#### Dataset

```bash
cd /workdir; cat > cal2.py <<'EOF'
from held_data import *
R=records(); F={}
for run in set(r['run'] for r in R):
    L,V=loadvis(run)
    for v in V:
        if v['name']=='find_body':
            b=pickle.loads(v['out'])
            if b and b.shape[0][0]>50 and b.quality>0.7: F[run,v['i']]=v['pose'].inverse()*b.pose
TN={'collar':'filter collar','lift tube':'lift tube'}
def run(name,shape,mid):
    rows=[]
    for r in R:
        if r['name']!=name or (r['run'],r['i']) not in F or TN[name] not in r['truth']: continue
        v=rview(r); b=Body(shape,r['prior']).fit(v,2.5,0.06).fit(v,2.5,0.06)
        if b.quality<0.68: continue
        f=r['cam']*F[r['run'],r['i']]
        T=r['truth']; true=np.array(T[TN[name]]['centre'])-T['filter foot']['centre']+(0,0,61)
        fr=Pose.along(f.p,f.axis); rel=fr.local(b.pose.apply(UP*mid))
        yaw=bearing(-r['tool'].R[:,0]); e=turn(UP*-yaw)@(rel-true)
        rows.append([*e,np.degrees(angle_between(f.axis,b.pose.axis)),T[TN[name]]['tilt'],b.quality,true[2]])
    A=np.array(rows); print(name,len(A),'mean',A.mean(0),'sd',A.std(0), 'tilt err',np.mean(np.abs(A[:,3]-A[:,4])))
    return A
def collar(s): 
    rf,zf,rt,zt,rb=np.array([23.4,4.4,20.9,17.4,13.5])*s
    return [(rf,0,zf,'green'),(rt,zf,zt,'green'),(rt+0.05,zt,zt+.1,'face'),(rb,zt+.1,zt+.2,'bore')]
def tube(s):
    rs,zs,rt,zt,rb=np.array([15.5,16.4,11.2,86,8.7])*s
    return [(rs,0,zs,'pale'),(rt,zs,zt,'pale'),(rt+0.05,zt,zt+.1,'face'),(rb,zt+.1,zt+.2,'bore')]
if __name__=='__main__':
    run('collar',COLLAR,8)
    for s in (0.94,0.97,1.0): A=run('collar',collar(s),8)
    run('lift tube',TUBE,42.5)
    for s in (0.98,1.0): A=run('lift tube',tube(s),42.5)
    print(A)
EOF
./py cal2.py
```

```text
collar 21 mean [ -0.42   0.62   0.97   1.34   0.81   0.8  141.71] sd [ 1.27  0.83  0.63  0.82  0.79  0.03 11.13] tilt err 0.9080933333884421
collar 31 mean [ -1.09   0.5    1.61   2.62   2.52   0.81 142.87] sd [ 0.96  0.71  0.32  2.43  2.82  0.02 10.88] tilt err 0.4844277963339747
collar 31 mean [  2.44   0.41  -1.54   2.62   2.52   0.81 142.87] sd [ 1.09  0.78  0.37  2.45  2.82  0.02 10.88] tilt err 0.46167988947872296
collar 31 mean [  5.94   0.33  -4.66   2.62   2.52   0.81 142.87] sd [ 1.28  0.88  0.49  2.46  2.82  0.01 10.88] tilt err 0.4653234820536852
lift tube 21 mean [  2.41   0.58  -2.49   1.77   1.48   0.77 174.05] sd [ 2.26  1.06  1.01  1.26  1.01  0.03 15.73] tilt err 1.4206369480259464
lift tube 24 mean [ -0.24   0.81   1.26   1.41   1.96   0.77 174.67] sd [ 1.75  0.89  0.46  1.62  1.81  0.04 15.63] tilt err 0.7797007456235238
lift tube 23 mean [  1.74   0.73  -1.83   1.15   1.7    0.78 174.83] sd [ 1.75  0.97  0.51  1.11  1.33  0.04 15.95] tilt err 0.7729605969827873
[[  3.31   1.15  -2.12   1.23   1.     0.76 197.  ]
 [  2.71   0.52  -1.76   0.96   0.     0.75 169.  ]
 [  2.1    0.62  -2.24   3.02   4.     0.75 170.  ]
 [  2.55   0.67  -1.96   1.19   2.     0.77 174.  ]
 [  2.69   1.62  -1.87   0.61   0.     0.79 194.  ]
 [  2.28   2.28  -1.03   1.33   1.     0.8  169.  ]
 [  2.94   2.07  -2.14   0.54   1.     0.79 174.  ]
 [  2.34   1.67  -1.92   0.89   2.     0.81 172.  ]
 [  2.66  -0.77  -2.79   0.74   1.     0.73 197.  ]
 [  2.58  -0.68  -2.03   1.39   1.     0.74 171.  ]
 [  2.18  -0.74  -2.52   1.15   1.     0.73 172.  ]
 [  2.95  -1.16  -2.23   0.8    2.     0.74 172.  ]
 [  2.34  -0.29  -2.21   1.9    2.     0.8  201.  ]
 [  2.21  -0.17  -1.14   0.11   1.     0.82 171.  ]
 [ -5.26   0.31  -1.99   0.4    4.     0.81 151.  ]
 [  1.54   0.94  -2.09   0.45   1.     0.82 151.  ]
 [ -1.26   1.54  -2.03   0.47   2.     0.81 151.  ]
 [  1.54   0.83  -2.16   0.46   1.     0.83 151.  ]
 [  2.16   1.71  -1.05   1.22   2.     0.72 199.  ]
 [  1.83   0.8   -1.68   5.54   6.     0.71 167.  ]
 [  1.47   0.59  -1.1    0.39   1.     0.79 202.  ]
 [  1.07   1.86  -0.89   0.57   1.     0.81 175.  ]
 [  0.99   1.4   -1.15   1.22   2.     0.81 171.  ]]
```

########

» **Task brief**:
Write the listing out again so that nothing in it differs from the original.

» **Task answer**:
```bash
cd /workdir; cat > cal2.py <<'EOF'
from held_data import *
R=records(); F={}
for run in set(r['run'] for r in R):
    L,V=loadvis(run)
    for v in V:
        if v['name']=='find_body':
            b=pickle.loads(v['out'])
            if b and b.shape[0][0]>50 and b.quality>0.7: F[run,v['i']]=v['pose'].inverse()*b.pose
TN={'collar':'filter collar','lift tube':'lift tube'}
def run(name,shape,mid):
    rows=[]
    for r in R:
        if r['name']!=name or (r['run'],r['i']) not in F or TN[name] not in r['truth']: continue
        v=rview(r); b=Body(shape,r['prior']).fit(v,2.5,0.06).fit(v,2.5,0.06)
        if b.quality<0.68: continue
        f=r['cam']*F[r['run'],r['i']]
        T=r['truth']; true=np.array(T[TN[name]]['centre'])-T['filter foot']['centre']+(0,0,61)
        fr=Pose.along(f.p,f.axis); rel=fr.local(b.pose.apply(UP*mid))
        yaw=bearing(-r['tool'].R[:,0]); e=turn(UP*-yaw)@(rel-true)
        rows.append([*e,np.degrees(angle_between(f.axis,b.pose.axis)),T[TN[name]]['tilt'],b.quality,true[2]])
    A=np.array(rows); print(name,len(A),'mean',A.mean(0),'sd',A.std(0), 'tilt err',np.mean(np.abs(A[:,3]-A[:,4])))
    return A
def collar(s): 
    rf,zf,rt,zt,rb=np.array([23.4,4.4,20.9,17.4,13.5])*s
    return [(rf,0,zf,'green'),(rt,zf,zt,'green'),(rt+0.05,zt,zt+.1,'face'),(rb,zt+.1,zt+.2,'bore')]
def tube(s):
    rs,zs,rt,zt,rb=np.array([15.5,16.4,11.2,86,8.7])*s
    return [(rs,0,zs,'pale'),(rt,zs,zt,'pale'),(rt+0.05,zt,zt+.1,'face'),(rb,zt+.1,zt+.2,'bore')]
if __name__=='__main__':
    run('collar',COLLAR,8)
    for s in (0.94,0.97,1.0): A=run('collar',collar(s),8)
    run('lift tube',TUBE,42.5)
    for s in (0.98,1.0): A=run('lift tube',tube(s),42.5)
    print(A)
EOF
./py cal2.py
```

```text
collar 21 mean [ -0.42   0.62   0.97   1.34   0.81   0.8  141.71] sd [ 1.27  0.83  0.63  0.82  0.79  0.03 11.13] tilt err 0.9080933333884421
collar 31 mean [ -1.09   0.5    1.61   2.62   2.52   0.81 142.87] sd [ 0.96  0.71  0.32  2.43  2.82  0.02 10.88] tilt err 0.4844277963339747
collar 31 mean [  2.44   0.41  -1.54   2.62   2.52   0.81 142.87] sd [ 1.09  0.78  0.37  2.45  2.82  0.02 10.88] tilt err 0.46167988947872296
collar 31 mean [  5.94   0.33  -4.66   2.62   2.52   0.81 142.87] sd [ 1.28  0.88  0.49  2.46  2.82  0.01 10.88] tilt err 0.4653234820536852
lift tube 21 mean [  2.41   0.58  -2.49   1.77   1.48   0.77 174.05] sd [ 2.26  1.06  1.01  1.26  1.01  0.03 15.73] tilt err 1.4206369480259464
lift tube 24 mean [ -0.24   0.81   1.26   1.41   1.96   0.77 174.67] sd [ 1.75  0.89  0.46  1.62  1.81  0.04 15.63] tilt err 0.7797007456235238
lift tube 23 mean [  1.74   0.73  -1.83   1.15   1.7    0.78 174.83] sd [ 1.75  0.97  0.51  1.11  1.33  0.04 15.95] tilt err 0.7729605969827873
[[  3.31   1.15  -2.12   1.23   1.     0.76 197.  ]
 [  2.71   0.52  -1.76   0.96   0.     0.75 169.  ]
 [  2.1    0.62  -2.24   3.02   4.     0.75 170.  ]
 [  2.55   0.67  -1.96   1.19   2.     0.77 174.  ]
 [  2.69   1.62  -1.87   0.61   0.     0.79 194.  ]
 [  2.28   2.28  -1.03   1.33   1.     0.8  169.  ]
 [  2.94   2.07  -2.14   0.54   1.     0.79 174.  ]
 [  2.34   1.67  -1.92   0.89   2.     0.81 172.  ]
 [  2.66  -0.77  -2.79   0.74   1.     0.73 197.  ]
 [  2.58  -0.68  -2.03   1.39   1.     0.74 171.  ]
 [  2.18  -0.74  -2.52   1.15   1.     0.73 172.  ]
 [  2.95  -1.16  -2.23   0.8    2.     0.74 172.  ]
 [  2.34  -0.29  -2.21   1.9    2.     0.8  201.  ]
 [  2.21  -0.17  -1.14   0.11   1.     0.82 171.  ]
 [ -5.26   0.31  -1.99   0.4    4.     0.81 151.  ]
 [  1.54   0.94  -2.09   0.45   1.     0.82 151.  ]
 [ -1.26   1.54  -2.03   0.47   2.     0.81 151.  ]
 [  1.54   0.83  -2.16   0.46   1.     0.83 151.  ]
 [  2.16   1.71  -1.05   1.22   2.     0.72 199.  ]
 [  1.83   0.8   -1.68   5.54   6.     0.71 167.  ]
 [  1.47   0.59  -1.1    0.39   1.     0.79 202.  ]
 [  1.07   1.86  -0.89   0.57   1.     0.81 175.  ]
 [  0.99   1.4   -1.15   1.22   2.     0.81 171.  ]]
```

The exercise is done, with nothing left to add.